Hal: Frazier, Cueto lead Reds to 4-3 win

Todd Frazier remembers the baseball R.A. Dickey threw to him a couple of years ago when Dickey threw knuckleballs for the New York Mets.

“You don’t forget those,” said Frazier. “That one hit the boat.” The boat is the riverboat replica that squats atop the batter’s eye in center field, about three miles from home plate.

Dickey pitches for the Toronto Blue Jays now and Frazier hit another home run Sunday. This one, though, didn’t hit the boat. It barely cleared the wall in right field and, in fact, right fielder Steve Tolleson took a step in before fleeing to the right field wall.

In this case, distance doesn’t matter.
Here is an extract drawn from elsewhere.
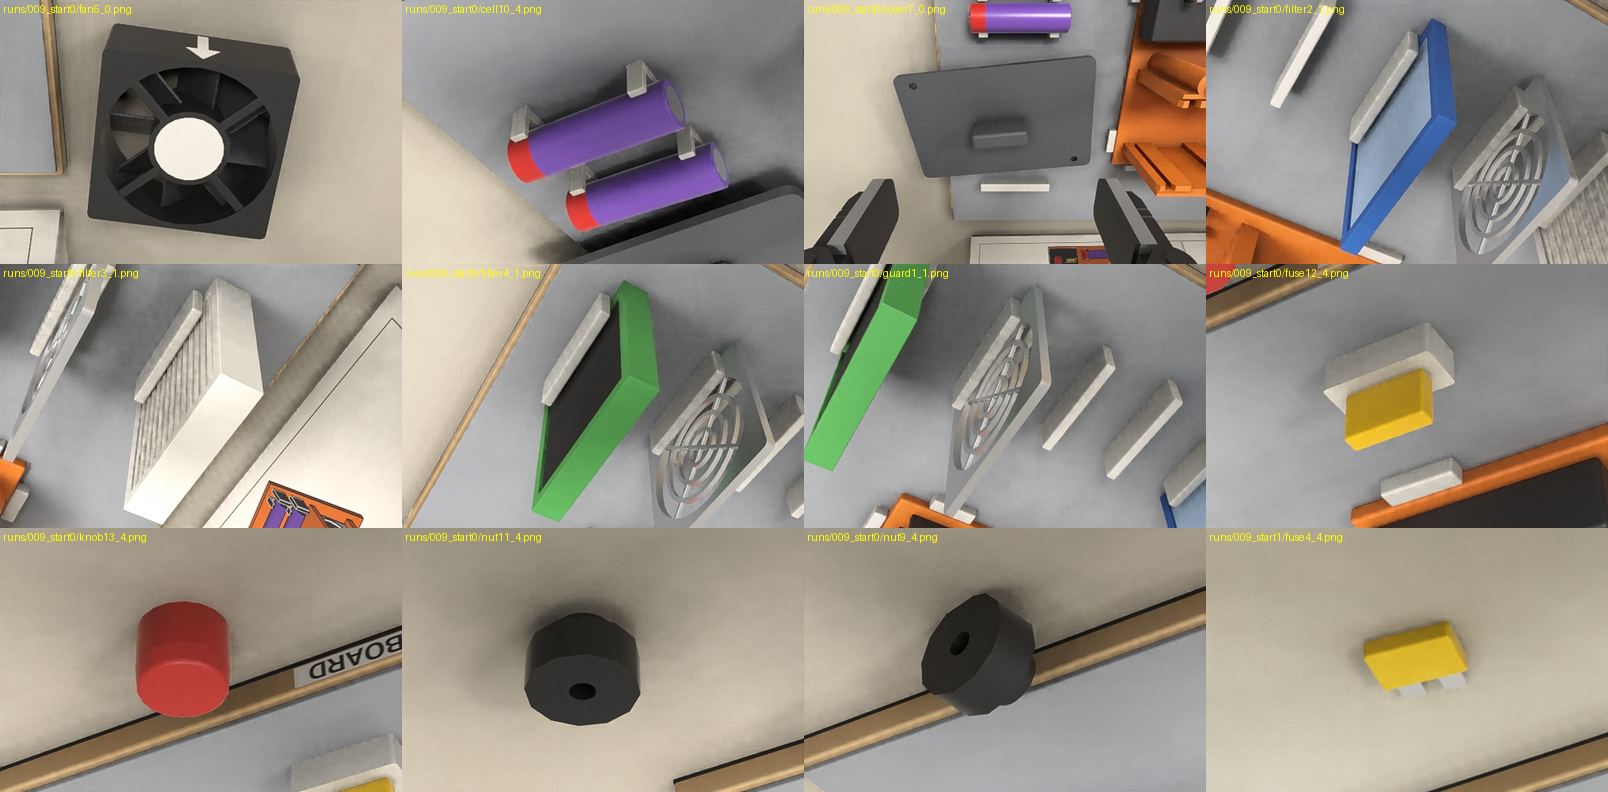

It cleared the wall, a two-run home run that was the difference in a 4-3 Cincinnati Reds victory.

“A knuckleball is pretty hard to hit and I was just trying to get one I could hit, something that looked like I could hit,” said Frazier. “The first two at-bats were pretty rough (two ground balls). On this one I got to a 2-0 count, nice and relaxed … it’s crazy. I didn’t think I hit hard enough to get even near the wall and fortunately it did.”

Frazier’s 17th homer came in the fifth and broke a 2-2 tie. It was his eighth this month, the most in the National League in June, and most have gone to right field or center field.

“I don’t know what’s going on because I don’t think I’ve hit a ball to left field in two weeks,” he said. “You are living right if you go the opposite way and get hits, so I’ll take it.”

Manager Bryan Price is living right, too. After the Blue Jays devastated the Reds bullpen Friday, 14-9, Price said he needed eight innings out of Mike Leake on Saturday and eight innings out of Johnny Cueto on Sunday.

He got eight from Leake, he got eight from Cueto and he got two victories. Cueto gave up only one earned run and one walk over eight innings, with a walk, a hit batter and eight strikeouts.

Price turned 51 Sunday and the efforts of Leake and Cueto came without bows and pretty packaging, but the gifts were readily accepted.

“Somebody is taking care of me,” said Price. “I don’t know if it’s my mom sending good vibes. I don’t know what it is.”

There was a breath-holding moment on Frazier’s home run, though. Cueto was on second base, having led the inning with a single, When Frazier hit the ball Cueto returned to second base to tag up in case the ball was caught.

When the ball cleared the fence Cueto did the one-legged limp from second to home plate.

“When I did that I felt something, but it was really nothing, just a cramp,” said Cueto. When he returned to the dugout the trainers immediately took him up the tunnel and worked out a knot on his leg.

And he went back on the mound and pitched three scoreless innings, giving up an eighth-inning home run by Edwin Encarnacion (his third of the series, 24th of the season), but nothing more.

The All-Star game is creeping up and both Frazier and Cueto were asked about it and gave differing answers.

Said Cueto, who is only 7-5 but leads the league with a 1.86 earned run average, leads the league in complete games with three, leads the league in opponents batting average at .167, “I don’t think about those things. All I do is work and let God decide what will happen with me. I can’t think about it because I’ve been through this before and they’ve done things to me, haven’t taken me to the game. So I don’t think about it.”

Cueto was referring to 2012, when he won 19 games and was All-Star efficient by mid-season, but St. Louis manager Tony La Russa did not take him.

Frazier, though, takes the other fork in the road.

“Some guys don’t like to talk about it, but I think it would be awesome,” said Frazier, who ranks among the leaders in home runs, RBI, total bases and slugging percentage. “You want to be a major leaguer one of your goals every year should be to be an All-Star. There is no jinxes talking about it. If you make it it is something to be proud of and maybe one day it will happen, maybe this year.”

Overlooked in Frazier’s offense production this year is his defense. He made another tote bag full of dandy defensive plays Sunday and seems to make one or two every day.

“I take pride in my third base, working with (coaches) Jay Bell and Freddie Benavides a lot,” he said. “I try to position myself to be better. I talk to them every day and we have scouting reports so I can be in the right position. That makes it easier for me.”

By the numbers right now, Cueto might not be the best starting pitcher on his team because Alfredo Simon is 10-3 with a 3.05 ERA. But Cueto doesn’t hesitate when asked if he believes he is baseball’s best pitcher.

“I’m always going to say I’m the best pitcher,” said Cueto through translator Tomas Vera. “I’m never going to say somebody else is better than me. It doesn’t matter, I’ll always say I’m better.”

Ask anybody in the Reds clubhouse who they think is the best and it is unanimous, even from Alfredo Simon, “Johnny Beisbol.”